Max Magliulo viu o êxito forjar-se a cada passo dado pelo antigo guarda-redes. “Já tinha estado bem em França, no Nice. Mas ele fez história no Ajax com uma equipa jovem, foi uma pena ter-lhe fugido o campeonato. Acredito que a inspiração dele vem de muitos treinadores, havendo certamente a inflluência do De Zerbi. Mas também garanto que não foi experiência que o definiu. A sua essência tem tempo, de futebol dominante, muita posse e bastante velocidade. Também eu com uma procura de jogo bonito, de posse, em trinta anos de trabalho no futebol juvenil, espero ter ajudado algo”. Virando-se para o presente, Max projeta um novo embalo azul-e-branco. “Se o FC Porto o deixar trabalhar, irá sair-se muito bem e dará o último passo rumo à elite. Conhecendo-o, garanto que ele já sabe tudo sobre a história do clube e vai querer dar o seu melhor pelo FC Porto! Injetará ânimo e dará tudo de si pelo FC Porto!”, assegura.
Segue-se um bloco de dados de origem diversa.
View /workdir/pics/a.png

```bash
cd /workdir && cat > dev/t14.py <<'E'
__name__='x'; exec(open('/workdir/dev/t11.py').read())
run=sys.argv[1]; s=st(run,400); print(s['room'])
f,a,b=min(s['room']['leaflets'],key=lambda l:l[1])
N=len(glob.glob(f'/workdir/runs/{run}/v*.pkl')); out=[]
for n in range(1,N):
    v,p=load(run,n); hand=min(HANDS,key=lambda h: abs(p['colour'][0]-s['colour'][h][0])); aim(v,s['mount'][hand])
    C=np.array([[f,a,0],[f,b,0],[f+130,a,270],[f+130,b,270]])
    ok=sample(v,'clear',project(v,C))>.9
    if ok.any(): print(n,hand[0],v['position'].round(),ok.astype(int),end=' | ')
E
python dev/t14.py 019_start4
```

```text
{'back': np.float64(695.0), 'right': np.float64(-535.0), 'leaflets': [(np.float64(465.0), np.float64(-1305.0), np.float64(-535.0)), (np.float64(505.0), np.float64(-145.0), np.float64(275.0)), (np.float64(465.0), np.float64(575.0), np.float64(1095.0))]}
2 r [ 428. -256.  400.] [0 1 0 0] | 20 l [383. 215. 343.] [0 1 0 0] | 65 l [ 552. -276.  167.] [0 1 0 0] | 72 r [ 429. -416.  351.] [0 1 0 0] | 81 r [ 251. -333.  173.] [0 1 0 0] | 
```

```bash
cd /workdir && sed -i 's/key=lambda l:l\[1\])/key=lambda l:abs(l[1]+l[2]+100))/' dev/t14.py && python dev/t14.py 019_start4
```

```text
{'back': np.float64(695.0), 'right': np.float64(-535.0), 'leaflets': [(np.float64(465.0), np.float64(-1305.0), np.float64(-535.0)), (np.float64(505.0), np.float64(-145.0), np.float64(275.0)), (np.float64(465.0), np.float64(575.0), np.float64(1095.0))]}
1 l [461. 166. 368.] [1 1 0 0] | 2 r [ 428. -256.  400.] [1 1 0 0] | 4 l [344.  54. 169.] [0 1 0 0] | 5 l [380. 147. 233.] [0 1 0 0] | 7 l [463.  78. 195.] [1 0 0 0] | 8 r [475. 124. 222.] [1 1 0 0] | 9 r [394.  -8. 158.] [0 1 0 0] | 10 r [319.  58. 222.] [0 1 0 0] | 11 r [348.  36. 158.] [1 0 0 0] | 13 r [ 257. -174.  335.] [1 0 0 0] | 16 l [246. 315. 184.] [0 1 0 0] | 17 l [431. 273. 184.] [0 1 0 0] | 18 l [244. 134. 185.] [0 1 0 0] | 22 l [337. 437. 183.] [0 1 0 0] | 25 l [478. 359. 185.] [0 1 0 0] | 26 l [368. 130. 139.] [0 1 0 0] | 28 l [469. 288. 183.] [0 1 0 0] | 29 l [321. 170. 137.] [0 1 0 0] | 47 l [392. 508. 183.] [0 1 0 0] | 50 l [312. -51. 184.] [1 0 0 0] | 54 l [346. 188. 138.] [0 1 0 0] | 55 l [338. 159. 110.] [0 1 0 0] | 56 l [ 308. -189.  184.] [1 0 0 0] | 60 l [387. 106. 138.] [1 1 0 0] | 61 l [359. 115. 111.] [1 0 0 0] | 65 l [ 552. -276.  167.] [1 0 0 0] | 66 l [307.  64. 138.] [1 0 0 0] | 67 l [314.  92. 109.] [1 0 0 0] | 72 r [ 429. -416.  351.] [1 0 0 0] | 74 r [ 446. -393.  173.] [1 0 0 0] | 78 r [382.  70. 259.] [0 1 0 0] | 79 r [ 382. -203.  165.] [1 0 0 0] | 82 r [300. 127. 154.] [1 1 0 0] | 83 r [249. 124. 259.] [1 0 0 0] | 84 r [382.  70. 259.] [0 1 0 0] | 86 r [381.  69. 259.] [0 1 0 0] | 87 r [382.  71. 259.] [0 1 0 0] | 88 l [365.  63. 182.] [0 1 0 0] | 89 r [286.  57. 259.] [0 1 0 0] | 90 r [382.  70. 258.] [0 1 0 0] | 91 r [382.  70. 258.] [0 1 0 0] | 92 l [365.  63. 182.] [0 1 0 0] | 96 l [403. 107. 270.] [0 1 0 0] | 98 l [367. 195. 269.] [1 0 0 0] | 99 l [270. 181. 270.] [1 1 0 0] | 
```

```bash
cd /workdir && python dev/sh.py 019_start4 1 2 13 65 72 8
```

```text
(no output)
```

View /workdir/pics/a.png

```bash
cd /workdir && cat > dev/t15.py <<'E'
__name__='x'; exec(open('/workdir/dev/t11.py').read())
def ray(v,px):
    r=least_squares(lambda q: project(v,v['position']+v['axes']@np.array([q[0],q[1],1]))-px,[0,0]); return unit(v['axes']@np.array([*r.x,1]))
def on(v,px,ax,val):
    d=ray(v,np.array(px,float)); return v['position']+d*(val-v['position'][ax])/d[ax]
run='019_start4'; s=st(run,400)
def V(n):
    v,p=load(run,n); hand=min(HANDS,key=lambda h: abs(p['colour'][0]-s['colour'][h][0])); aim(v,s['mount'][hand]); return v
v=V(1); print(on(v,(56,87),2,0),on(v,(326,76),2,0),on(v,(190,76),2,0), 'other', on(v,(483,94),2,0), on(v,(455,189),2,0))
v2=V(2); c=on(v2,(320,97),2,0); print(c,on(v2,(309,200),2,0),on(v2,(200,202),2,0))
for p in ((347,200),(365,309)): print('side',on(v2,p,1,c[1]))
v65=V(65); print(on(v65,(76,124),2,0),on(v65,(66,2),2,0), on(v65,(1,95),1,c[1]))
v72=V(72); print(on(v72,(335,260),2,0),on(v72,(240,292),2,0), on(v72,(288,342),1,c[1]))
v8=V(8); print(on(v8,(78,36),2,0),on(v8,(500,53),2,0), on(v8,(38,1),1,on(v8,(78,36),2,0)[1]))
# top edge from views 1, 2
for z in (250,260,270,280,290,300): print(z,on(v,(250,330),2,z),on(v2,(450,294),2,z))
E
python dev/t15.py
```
"Ótimo técnico e pessoa ‘brava’"
Atual guarda-redes do AEK de Atenas, após defender a baliza do Panathinaikos, Brignoli, de 34 anos, viveu um dos seus momentos mais sublimes, excêntricos e galvanizantes ao lado de Farioli, então técnico portista responsável pelos guarda-redes no Benevento, trabalhando com De Zerbi. O guardião resgatou um ponto no último instante dos descontos, subindo à área para marcar um golo de cabeça a Donnarumma, travando o Milan num emotivo 2-2 na época 2016/17. O banco exultou... As memórias do treinador italiano, que encanta na Invicta, ainda guardam uma reflexão sobre esse dia. “Um sábio disse ‘o que é um guarda-redes sem o objetivo de atacar’. Agora compreendi. Foi uma das emoções mais loucas que experimentei.” Numa breve auscultação ao JOGO, Brignoli confessou que seria um orgulho falar de Farioli, o que depois não se revelou possível. Deixou, porém, passar duas impressões fortes sobre o homem que vai fazendo o Dragão respirar outro entusiasmo. “É um ótimo treinador e, sobretudo, uma pessoa ‘brava’ e de grande trato”, confidenciou. O trabalho de Farioli já não está circunscrito à baliza, mas fica no ar se Diogo Costa será capaz de assinar, um dia, tamanho golo libertador.